Feminism
“Gizza smile love, it may never happen”: why it's time to take a stand against Bitchy Resting Face
By Stylist Team
Updated 8 years ago
Ask A Feminist is Stylist.co.uk's regular column tackling issues on feminism, sexism and womanhood in a real-life, 21st Century context. This week, writer and Women's Aid press officer, Alice Stride, explains why she's had enough of being told to smile, and why 'Bitchy Resting Face' is a term steeped in sexist patriarchal ideals.
Feminist Alice Stride says:
As Hillary Clinton rocketed past Bernie Sanders on Primary Day on 16 March, cementing her position as the leader in the race to become the Democrat Party’s candidate for President, you may have been thinking about what an awesome moment it was. History in the making! A vagina could be on its way to the White House! A President with a First Gentleman! Extraordinary!
If so, you are a chump. Because, as made patently clear by several leading American news pundits on Twitter, the real thing to focus on was not that Hillary was making history. Oh no, sir. It is that Hillary wasn’t smiley enough after her victory. That’s right – she’s wasn’t smiley enough. They don’t want Hillary Clinton – they want Hillary Grin-ton.
The social media commentary about Hillary that evening made me despair - especially as it was coming from influential men who can set an example.
As a society, we are still threatened by the idea that a woman is not there to be purely decorative - that’s she’s not there to be adorable, and biddable, whilst men get on with The Big Stuff. This is what women being told to smile by men is; an insidious, tired little reminder that you exist only to please the chaps around you. That you exist only to be a grinning sexbot with ceaseless charm and a pneumatic arse.

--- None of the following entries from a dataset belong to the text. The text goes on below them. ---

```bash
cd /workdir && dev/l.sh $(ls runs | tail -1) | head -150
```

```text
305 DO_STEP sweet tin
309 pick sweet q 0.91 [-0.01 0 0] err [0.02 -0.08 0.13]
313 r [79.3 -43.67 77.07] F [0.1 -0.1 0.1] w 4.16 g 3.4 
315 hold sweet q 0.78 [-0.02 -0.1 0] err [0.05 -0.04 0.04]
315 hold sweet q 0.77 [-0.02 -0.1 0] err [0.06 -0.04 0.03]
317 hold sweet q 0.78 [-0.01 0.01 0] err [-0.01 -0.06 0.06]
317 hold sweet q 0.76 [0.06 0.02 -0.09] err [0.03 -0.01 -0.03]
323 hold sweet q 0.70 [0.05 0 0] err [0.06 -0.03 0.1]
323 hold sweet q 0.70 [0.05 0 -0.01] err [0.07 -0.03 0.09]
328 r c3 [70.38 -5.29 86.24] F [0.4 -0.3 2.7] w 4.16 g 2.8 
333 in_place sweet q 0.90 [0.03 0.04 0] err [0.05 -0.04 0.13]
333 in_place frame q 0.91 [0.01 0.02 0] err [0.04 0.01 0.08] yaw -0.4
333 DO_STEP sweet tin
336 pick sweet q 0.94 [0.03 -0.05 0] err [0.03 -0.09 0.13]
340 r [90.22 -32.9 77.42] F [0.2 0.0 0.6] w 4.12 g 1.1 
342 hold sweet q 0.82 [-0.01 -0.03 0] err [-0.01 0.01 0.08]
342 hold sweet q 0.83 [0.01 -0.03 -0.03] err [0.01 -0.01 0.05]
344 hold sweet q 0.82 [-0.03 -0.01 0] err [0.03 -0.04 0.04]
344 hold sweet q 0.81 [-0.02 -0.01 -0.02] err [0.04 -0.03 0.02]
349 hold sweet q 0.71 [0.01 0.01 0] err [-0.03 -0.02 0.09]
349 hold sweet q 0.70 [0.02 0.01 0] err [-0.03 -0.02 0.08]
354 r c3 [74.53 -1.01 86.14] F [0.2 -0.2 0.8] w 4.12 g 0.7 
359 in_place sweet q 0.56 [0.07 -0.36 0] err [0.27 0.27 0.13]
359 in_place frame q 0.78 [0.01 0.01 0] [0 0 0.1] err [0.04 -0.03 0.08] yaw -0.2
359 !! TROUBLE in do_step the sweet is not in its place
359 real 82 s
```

To paraphrase Queen Feminist Caitlin Moran – is ‘being smiley enough’ something the boys are worrying about? Are the male Presidential candidates concerned with their cheeriness? Bernie Sour-Face Sanders wasn’t jumped on by news pundits on social media. Nobody berates Donald Trump, or his wig, for failing to smile (however, as his smile is evocative of that horrid guy who deliberately splashes you with his car on a rainy day, it’s probably best for us all if he doesn’t).
I am regularly told to smile by random men as I am going about my daily business. It is tiring.
I am generally a very cheery person - and being told to smile as I am lost in my own thoughts is jarring. It is an invasion of mind-space – a draining demand on my time. I could be having a brilliant idea, or be ranking my top three cheeses, or be thinking over a family problem. And I am told to smile, and I come back to earth with a thud.
Once, I was told to ‘cheer up, give us a grin’ on the day my beloved uncle had died. The implication that there is nothing so pressing going on in my head that I can’t afford to tear myself away from it to smile at some dude is so offensive, it makes me want to scream.
I used to attribute my vaguely sour demeanour to Resting Bitch Face, or Bitchy Resting Face. When I first heard the term a few years back, and watched the YouTube video, I laughed at it and thought, “Terrific! Now I have an explanation for my angry mug!”
But now I realise that it’s really bloody sexist. It’s a way of us proving that we are still ‘nice’, still ‘feminine’ – “Oh, don’t mind me, it just the way my face is, I have serious Resting Bitch Face!” We have to turn women just walking around, living their lives with their face, into an adorable quirk, with a silly name, to make it comfortable.
That’s what women being told to smile is; it’s making other people, usually men – feel comfortable. Joe Scarborough’s tweet about Hillary Clinton showed that he is threatened by her power, and uncomfortable with the idea of a female president. And so he was compelled to remind the world that as a woman, she should be smiling. It was a way of putting Hillary firmly back in her place, to make himself comfortable.
This is why I am abandoning the term Resting Bitch Face. I will not use it to describe myself, or anyone else. I am not going to feel that I have to explain why I am not smiling on cue ever again – just as Hillary Clinton should not have to - nor any other woman.